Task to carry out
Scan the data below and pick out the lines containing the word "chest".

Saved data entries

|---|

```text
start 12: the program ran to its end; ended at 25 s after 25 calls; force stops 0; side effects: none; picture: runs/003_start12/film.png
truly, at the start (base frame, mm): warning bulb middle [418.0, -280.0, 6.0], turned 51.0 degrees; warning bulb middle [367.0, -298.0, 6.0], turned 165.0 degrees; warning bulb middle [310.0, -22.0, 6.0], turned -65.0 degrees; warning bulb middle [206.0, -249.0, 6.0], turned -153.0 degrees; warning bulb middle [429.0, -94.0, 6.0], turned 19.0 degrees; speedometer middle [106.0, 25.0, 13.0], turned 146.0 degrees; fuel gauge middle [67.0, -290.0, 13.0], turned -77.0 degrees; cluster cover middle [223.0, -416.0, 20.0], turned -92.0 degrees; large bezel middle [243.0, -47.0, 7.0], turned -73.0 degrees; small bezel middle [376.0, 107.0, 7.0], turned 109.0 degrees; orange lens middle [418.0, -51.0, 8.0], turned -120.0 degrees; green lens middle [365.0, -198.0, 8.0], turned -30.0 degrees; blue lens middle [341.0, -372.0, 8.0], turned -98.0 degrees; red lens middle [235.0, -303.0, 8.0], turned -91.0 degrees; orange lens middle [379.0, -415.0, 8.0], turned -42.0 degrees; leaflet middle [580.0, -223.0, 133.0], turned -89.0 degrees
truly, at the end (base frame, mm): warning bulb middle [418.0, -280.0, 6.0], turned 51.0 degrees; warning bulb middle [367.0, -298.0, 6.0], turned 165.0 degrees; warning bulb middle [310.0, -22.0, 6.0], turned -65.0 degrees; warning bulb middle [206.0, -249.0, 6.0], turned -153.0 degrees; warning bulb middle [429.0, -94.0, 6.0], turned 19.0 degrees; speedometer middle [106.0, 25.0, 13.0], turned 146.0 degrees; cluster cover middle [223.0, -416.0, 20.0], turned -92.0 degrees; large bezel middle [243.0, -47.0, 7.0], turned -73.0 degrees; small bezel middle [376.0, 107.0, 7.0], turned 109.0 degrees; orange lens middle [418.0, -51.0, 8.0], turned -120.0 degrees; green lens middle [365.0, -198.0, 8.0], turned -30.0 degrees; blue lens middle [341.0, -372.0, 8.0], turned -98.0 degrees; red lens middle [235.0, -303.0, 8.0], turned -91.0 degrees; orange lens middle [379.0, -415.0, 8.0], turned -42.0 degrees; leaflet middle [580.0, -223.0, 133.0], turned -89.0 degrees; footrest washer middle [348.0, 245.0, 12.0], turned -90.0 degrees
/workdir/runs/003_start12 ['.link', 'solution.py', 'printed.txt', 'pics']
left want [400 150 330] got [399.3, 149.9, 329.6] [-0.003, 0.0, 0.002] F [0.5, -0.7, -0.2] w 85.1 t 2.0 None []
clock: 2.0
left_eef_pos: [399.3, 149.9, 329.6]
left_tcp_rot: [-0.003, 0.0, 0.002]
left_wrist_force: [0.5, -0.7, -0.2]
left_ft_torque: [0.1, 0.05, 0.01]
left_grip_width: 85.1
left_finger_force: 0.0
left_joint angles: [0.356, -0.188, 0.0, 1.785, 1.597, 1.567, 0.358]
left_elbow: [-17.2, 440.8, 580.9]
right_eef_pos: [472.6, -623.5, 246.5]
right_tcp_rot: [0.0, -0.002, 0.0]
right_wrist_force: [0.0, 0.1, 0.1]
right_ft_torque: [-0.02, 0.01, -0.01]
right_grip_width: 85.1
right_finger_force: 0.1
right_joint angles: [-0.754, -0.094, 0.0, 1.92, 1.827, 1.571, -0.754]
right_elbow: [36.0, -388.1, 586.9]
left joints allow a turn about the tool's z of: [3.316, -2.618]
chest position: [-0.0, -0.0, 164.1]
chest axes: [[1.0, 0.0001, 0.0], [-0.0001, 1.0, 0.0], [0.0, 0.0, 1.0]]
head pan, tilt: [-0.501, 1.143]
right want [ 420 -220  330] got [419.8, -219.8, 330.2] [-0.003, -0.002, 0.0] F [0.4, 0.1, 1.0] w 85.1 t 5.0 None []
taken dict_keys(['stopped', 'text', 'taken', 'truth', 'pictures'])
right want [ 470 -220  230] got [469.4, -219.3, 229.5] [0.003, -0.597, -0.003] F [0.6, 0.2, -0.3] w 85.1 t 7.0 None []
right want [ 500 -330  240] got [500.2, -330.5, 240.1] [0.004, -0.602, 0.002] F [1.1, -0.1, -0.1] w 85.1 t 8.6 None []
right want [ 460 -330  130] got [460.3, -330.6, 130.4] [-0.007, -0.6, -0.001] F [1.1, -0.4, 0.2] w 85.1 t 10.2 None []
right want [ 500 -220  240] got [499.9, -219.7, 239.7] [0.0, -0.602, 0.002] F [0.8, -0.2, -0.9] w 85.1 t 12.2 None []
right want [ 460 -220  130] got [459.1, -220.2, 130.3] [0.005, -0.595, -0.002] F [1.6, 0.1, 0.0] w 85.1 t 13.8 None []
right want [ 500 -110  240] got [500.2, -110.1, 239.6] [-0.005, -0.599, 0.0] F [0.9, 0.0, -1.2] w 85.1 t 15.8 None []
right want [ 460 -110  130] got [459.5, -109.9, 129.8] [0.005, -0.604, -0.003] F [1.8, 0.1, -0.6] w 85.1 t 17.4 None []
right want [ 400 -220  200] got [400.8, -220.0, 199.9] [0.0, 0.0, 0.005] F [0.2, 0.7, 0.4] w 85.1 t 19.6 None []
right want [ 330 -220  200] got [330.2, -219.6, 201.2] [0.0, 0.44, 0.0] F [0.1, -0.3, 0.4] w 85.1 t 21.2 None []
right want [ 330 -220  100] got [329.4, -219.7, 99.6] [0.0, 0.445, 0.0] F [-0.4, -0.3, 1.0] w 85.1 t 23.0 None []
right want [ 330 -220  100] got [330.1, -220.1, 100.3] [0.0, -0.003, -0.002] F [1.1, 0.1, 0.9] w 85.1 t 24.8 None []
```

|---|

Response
chest position: [-0.0, -0.0, 164.1]
chest axes: [[1.0, 0.0001, 0.0], [-0.0001, 1.0, 0.0], [0.0, 0.0, 1.0]]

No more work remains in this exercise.